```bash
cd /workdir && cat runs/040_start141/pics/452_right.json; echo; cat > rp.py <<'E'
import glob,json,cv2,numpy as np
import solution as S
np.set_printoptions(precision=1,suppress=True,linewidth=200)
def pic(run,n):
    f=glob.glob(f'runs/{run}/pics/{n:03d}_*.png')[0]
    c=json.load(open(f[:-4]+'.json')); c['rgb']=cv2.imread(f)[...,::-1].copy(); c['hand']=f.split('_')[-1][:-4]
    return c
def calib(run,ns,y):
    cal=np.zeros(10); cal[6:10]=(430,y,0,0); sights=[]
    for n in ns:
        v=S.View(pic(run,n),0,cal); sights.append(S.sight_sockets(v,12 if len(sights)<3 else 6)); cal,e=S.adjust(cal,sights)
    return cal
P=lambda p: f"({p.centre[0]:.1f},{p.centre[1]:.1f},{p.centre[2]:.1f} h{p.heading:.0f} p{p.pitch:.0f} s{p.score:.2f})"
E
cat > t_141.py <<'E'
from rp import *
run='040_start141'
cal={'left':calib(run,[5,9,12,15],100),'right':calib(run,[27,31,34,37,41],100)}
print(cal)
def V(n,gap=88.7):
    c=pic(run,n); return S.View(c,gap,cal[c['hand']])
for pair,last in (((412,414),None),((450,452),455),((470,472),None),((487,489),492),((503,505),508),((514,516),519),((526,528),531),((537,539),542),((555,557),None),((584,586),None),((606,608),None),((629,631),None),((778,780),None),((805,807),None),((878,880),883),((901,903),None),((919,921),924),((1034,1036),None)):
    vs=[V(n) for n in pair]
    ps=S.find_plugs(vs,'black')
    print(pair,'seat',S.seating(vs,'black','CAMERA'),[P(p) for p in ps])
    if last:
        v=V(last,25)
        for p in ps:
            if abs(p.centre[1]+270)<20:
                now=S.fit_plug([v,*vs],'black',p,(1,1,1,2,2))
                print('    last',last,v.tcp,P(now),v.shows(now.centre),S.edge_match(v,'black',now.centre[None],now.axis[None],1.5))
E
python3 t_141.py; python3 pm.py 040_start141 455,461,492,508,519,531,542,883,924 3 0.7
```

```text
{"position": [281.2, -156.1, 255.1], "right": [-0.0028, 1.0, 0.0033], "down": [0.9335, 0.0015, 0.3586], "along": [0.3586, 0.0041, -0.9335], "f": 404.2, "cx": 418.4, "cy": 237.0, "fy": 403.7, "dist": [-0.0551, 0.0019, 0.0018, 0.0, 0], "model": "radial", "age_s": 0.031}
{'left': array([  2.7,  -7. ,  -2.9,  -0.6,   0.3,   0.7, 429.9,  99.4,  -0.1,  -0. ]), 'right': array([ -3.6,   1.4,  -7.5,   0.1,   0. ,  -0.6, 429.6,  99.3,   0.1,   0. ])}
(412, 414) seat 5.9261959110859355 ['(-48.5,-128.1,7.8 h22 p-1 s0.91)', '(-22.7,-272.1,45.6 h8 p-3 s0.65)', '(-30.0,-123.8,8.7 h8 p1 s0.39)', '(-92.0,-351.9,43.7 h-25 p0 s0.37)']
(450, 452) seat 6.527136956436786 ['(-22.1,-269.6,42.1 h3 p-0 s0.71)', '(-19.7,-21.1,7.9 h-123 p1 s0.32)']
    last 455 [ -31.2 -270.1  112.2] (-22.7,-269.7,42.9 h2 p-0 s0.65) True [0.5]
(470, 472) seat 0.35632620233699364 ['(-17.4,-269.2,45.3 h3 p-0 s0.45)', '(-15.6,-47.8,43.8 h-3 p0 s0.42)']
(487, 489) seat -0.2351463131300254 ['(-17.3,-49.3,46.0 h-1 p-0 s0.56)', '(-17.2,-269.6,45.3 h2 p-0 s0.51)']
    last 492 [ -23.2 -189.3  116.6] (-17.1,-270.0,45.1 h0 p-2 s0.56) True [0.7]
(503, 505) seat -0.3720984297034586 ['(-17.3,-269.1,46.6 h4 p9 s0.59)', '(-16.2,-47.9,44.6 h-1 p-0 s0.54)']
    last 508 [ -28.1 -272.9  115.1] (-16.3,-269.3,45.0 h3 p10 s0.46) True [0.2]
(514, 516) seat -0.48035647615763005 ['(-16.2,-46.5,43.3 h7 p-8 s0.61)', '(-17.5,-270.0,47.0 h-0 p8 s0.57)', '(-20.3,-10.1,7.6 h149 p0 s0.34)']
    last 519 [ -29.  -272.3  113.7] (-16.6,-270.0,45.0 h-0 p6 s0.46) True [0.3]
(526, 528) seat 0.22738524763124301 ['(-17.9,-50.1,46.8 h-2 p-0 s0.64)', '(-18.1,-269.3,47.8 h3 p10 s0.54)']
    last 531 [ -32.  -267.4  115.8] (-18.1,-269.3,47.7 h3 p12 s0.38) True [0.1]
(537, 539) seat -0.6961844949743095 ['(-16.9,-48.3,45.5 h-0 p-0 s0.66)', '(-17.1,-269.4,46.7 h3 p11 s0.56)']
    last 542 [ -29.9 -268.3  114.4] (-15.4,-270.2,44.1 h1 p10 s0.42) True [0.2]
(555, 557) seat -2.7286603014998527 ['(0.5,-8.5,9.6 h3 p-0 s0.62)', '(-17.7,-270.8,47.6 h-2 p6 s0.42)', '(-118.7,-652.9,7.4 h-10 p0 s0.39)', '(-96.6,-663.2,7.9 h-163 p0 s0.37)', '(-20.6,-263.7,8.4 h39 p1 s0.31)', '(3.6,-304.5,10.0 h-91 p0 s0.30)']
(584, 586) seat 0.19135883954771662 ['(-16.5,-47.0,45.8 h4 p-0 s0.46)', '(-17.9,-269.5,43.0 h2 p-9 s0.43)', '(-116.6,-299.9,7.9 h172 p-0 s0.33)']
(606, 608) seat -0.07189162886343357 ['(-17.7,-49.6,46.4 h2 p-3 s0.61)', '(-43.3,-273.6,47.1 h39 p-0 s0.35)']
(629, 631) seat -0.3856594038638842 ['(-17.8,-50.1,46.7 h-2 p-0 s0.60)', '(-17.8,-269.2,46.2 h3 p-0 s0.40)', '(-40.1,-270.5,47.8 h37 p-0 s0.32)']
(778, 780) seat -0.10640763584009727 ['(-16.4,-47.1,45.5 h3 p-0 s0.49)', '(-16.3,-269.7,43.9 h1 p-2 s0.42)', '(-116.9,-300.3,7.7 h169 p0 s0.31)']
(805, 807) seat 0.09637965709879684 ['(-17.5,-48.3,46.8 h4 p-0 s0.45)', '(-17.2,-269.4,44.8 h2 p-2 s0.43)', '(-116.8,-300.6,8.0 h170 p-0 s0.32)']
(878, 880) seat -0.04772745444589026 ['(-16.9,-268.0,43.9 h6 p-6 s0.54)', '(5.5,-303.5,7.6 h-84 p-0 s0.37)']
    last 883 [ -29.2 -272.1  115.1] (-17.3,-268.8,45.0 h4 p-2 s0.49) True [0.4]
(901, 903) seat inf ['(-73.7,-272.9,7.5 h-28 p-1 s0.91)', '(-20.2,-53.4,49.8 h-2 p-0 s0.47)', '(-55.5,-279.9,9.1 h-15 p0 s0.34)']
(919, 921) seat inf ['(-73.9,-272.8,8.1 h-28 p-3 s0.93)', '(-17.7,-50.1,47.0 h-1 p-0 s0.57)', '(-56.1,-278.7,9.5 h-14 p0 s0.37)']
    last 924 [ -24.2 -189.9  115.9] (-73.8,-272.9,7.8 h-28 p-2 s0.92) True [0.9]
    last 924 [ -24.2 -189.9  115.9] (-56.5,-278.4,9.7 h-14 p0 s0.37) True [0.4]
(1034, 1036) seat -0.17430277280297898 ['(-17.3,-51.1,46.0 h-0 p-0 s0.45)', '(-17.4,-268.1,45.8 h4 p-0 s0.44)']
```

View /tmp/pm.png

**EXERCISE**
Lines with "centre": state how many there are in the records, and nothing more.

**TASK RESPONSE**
3